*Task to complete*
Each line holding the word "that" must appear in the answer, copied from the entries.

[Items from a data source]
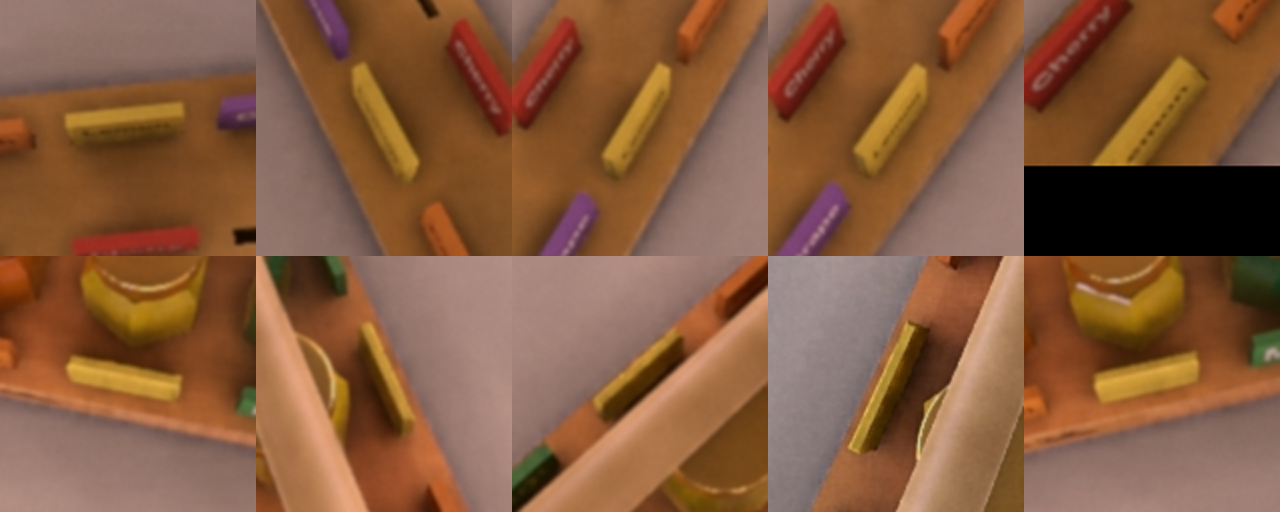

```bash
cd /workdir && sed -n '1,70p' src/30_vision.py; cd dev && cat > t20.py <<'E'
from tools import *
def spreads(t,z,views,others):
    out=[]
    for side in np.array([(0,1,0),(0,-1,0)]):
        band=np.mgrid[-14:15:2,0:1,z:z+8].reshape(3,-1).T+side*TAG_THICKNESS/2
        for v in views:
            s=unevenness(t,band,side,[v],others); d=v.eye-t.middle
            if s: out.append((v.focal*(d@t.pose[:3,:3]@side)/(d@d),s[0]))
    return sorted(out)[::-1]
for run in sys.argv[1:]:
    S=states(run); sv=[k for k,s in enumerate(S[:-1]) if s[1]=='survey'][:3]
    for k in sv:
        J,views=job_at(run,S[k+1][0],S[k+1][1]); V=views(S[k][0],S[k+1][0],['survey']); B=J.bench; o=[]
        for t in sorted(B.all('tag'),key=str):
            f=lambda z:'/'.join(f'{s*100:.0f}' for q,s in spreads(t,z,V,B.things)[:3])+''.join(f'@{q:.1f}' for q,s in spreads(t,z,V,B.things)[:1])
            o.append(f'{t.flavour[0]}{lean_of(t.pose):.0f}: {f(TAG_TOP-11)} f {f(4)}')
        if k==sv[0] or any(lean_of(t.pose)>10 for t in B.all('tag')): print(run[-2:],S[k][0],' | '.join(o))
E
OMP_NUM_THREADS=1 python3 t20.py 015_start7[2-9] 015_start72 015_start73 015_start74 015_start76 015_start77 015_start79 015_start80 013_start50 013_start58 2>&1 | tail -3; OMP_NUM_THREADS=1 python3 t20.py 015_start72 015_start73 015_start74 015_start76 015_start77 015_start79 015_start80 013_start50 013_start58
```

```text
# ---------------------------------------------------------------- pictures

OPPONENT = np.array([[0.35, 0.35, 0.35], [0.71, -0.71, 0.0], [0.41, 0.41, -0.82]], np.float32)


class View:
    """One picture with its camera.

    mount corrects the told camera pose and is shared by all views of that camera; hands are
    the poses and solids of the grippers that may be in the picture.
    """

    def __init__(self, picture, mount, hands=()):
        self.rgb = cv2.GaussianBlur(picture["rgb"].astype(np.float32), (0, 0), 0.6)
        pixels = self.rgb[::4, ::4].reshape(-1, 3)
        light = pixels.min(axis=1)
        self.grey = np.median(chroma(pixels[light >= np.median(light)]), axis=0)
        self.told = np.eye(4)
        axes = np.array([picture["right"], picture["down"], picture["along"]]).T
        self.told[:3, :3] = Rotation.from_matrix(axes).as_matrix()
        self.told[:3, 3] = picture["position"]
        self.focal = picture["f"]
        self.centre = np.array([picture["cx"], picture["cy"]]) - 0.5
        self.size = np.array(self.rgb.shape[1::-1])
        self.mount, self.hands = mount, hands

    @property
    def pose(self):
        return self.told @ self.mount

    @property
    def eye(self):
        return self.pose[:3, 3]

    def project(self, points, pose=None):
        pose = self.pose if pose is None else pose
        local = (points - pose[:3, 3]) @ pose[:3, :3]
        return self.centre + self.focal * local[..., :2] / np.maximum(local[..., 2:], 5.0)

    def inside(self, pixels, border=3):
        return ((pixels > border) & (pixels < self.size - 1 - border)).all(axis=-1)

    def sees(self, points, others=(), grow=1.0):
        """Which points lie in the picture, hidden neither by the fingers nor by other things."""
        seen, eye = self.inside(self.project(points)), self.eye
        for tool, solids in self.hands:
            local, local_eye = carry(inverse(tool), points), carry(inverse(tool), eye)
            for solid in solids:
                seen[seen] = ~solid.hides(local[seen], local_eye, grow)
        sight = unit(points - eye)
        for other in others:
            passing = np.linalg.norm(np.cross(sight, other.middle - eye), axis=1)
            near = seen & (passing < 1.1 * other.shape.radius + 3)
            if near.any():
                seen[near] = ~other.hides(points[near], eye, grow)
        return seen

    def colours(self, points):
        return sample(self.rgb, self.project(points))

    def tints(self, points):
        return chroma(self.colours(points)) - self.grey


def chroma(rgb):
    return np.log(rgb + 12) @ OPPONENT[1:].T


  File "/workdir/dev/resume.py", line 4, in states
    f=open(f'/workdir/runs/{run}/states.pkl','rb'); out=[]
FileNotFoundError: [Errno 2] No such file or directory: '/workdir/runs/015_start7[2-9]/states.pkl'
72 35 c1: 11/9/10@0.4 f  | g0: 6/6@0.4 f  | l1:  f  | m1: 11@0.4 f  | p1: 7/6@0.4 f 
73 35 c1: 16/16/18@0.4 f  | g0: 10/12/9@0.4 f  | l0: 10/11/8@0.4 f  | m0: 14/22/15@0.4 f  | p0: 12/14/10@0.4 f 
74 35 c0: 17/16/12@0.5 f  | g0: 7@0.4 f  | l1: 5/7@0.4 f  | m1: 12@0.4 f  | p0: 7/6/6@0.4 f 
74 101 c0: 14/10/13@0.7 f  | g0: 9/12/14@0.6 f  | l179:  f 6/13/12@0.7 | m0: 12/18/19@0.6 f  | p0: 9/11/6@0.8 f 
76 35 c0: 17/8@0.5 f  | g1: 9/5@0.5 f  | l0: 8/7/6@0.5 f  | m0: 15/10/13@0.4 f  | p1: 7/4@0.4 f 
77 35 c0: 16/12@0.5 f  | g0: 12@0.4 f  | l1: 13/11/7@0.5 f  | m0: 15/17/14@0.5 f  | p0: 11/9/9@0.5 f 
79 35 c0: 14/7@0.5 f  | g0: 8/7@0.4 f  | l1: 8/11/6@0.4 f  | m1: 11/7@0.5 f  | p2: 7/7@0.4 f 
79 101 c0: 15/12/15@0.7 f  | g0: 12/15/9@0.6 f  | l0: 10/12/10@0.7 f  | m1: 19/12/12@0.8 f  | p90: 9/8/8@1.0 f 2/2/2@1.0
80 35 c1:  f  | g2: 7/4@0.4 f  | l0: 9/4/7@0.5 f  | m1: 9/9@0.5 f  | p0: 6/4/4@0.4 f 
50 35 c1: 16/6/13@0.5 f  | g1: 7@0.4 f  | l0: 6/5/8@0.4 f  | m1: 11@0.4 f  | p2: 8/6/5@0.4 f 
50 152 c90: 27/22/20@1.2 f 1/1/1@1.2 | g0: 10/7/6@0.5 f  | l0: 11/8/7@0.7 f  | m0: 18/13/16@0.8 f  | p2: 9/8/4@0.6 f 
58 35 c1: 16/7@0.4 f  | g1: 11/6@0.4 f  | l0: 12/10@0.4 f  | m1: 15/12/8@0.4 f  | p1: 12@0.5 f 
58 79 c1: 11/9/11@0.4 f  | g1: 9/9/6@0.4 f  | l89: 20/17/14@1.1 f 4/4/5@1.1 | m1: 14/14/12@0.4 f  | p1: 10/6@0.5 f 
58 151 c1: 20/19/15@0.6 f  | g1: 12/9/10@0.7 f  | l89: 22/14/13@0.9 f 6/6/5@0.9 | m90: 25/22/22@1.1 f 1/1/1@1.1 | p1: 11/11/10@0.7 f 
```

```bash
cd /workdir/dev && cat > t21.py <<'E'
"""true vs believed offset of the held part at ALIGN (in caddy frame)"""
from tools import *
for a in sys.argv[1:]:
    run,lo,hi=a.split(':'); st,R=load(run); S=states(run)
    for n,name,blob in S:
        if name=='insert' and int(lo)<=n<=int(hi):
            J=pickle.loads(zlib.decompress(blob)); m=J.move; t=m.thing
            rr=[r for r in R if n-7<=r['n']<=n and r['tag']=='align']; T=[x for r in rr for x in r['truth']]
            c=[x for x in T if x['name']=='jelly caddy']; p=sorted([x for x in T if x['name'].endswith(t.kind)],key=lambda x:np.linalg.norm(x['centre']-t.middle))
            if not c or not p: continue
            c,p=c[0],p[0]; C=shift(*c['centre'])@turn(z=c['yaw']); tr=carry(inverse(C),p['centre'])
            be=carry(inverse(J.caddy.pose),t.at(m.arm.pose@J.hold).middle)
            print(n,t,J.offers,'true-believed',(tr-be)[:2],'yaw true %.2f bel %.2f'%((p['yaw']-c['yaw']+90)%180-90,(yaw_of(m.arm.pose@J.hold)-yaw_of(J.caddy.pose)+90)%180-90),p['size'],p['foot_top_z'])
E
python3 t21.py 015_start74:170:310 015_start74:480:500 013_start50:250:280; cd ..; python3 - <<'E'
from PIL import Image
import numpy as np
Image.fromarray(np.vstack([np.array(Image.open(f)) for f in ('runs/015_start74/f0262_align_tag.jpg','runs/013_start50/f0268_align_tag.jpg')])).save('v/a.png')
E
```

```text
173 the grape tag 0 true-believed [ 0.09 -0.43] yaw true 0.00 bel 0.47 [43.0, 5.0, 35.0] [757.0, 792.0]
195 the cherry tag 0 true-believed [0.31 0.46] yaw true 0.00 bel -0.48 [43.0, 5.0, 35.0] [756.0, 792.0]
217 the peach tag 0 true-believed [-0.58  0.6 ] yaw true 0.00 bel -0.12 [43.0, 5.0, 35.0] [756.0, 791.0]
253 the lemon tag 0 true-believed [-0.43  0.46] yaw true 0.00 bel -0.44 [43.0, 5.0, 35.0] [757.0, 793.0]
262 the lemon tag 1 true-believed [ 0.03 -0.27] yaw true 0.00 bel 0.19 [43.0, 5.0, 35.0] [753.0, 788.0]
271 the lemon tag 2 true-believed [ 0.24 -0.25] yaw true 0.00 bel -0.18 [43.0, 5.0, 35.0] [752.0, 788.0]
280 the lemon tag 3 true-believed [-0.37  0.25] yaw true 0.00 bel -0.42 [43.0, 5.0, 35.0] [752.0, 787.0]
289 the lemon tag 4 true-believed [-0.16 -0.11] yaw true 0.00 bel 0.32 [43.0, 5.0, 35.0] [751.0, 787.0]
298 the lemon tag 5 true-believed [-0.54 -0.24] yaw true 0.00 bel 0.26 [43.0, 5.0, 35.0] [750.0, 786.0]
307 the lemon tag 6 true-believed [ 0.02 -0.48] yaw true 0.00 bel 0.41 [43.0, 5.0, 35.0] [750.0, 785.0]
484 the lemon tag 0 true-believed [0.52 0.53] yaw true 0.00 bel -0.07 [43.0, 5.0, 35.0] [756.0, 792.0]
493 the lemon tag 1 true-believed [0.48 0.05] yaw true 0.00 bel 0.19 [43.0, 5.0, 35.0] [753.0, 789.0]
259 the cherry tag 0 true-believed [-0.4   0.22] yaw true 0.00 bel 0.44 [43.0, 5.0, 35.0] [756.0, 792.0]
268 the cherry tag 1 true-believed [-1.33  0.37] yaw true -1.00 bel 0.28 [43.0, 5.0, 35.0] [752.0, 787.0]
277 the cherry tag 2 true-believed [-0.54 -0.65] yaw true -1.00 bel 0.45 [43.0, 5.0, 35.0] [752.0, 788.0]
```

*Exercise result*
    mount corrects the told camera pose and is shared by all views of that camera; hands are
    the poses and solids of the grippers that may be in the picture.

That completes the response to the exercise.